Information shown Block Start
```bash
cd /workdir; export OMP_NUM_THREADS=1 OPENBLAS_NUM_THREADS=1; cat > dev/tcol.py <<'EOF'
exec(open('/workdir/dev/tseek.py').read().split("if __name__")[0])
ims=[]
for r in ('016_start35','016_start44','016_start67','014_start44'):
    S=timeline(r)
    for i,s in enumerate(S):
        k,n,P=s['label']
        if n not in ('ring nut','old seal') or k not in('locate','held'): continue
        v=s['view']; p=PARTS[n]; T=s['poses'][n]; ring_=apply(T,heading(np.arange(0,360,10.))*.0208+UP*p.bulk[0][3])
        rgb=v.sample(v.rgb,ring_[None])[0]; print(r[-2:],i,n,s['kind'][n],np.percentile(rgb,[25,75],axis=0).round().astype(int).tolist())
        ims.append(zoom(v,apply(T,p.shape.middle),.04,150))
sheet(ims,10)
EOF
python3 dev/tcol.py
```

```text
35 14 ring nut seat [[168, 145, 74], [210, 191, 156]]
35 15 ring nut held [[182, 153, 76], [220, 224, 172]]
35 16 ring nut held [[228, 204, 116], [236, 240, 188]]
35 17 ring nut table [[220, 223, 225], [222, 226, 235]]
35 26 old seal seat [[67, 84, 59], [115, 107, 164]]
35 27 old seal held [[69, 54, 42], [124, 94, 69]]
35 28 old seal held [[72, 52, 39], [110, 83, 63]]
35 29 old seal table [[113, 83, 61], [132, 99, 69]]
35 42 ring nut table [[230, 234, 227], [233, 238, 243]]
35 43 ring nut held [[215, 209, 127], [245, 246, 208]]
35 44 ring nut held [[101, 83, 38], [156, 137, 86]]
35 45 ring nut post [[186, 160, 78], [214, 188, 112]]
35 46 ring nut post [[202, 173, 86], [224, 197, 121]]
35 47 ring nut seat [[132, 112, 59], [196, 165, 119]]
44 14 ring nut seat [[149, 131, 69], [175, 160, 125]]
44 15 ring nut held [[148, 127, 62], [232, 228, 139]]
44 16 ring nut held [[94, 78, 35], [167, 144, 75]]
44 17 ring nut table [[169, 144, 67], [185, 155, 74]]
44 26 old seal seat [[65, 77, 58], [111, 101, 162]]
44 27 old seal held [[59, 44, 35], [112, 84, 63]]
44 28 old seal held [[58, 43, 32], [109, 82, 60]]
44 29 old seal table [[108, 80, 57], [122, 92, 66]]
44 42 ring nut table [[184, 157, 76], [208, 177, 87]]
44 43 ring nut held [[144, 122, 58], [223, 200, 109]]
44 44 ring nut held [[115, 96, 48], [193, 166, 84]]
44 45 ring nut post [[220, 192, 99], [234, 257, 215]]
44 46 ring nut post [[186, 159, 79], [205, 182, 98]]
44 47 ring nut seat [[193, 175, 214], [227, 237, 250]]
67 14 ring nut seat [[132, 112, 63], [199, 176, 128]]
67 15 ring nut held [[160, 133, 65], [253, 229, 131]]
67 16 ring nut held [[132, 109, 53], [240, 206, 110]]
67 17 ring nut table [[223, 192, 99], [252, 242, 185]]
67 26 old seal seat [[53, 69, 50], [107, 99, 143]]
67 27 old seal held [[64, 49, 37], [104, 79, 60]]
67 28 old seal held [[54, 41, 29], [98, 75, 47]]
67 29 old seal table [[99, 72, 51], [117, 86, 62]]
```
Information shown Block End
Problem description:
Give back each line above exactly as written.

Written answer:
```bash
cd /workdir; export OMP_NUM_THREADS=1 OPENBLAS_NUM_THREADS=1; cat > dev/tcol.py <<'EOF'
exec(open('/workdir/dev/tseek.py').read().split("if __name__")[0])
ims=[]
for r in ('016_start35','016_start44','016_start67','014_start44'):
    S=timeline(r)
    for i,s in enumerate(S):
        k,n,P=s['label']
        if n not in ('ring nut','old seal') or k not in('locate','held'): continue
        v=s['view']; p=PARTS[n]; T=s['poses'][n]; ring_=apply(T,heading(np.arange(0,360,10.))*.0208+UP*p.bulk[0][3])
        rgb=v.sample(v.rgb,ring_[None])[0]; print(r[-2:],i,n,s['kind'][n],np.percentile(rgb,[25,75],axis=0).round().astype(int).tolist())
        ims.append(zoom(v,apply(T,p.shape.middle),.04,150))
sheet(ims,10)
EOF
python3 dev/tcol.py
```

```text
35 14 ring nut seat [[168, 145, 74], [210, 191, 156]]
35 15 ring nut held [[182, 153, 76], [220, 224, 172]]
35 16 ring nut held [[228, 204, 116], [236, 240, 188]]
35 17 ring nut table [[220, 223, 225], [222, 226, 235]]
35 26 old seal seat [[67, 84, 59], [115, 107, 164]]
35 27 old seal held [[69, 54, 42], [124, 94, 69]]
35 28 old seal held [[72, 52, 39], [110, 83, 63]]
35 29 old seal table [[113, 83, 61], [132, 99, 69]]
35 42 ring nut table [[230, 234, 227], [233, 238, 243]]
35 43 ring nut held [[215, 209, 127], [245, 246, 208]]
35 44 ring nut held [[101, 83, 38], [156, 137, 86]]
35 45 ring nut post [[186, 160, 78], [214, 188, 112]]
35 46 ring nut post [[202, 173, 86], [224, 197, 121]]
35 47 ring nut seat [[132, 112, 59], [196, 165, 119]]
44 14 ring nut seat [[149, 131, 69], [175, 160, 125]]
44 15 ring nut held [[148, 127, 62], [232, 228, 139]]
44 16 ring nut held [[94, 78, 35], [167, 144, 75]]
44 17 ring nut table [[169, 144, 67], [185, 155, 74]]
44 26 old seal seat [[65, 77, 58], [111, 101, 162]]
44 27 old seal held [[59, 44, 35], [112, 84, 63]]
44 28 old seal held [[58, 43, 32], [109, 82, 60]]
44 29 old seal table [[108, 80, 57], [122, 92, 66]]
44 42 ring nut table [[184, 157, 76], [208, 177, 87]]
44 43 ring nut held [[144, 122, 58], [223, 200, 109]]
44 44 ring nut held [[115, 96, 48], [193, 166, 84]]
44 45 ring nut post [[220, 192, 99], [234, 257, 215]]
44 46 ring nut post [[186, 159, 79], [205, 182, 98]]
44 47 ring nut seat [[193, 175, 214], [227, 237, 250]]
67 14 ring nut seat [[132, 112, 63], [199, 176, 128]]
67 15 ring nut held [[160, 133, 65], [253, 229, 131]]
67 16 ring nut held [[132, 109, 53], [240, 206, 110]]
67 17 ring nut table [[223, 192, 99], [252, 242, 185]]
67 26 old seal seat [[53, 69, 50], [107, 99, 143]]
67 27 old seal held [[64, 49, 37], [104, 79, 60]]
67 28 old seal held [[54, 41, 29], [98, 75, 47]]
67 29 old seal table [[99, 72, 51], [117, 86, 62]]
```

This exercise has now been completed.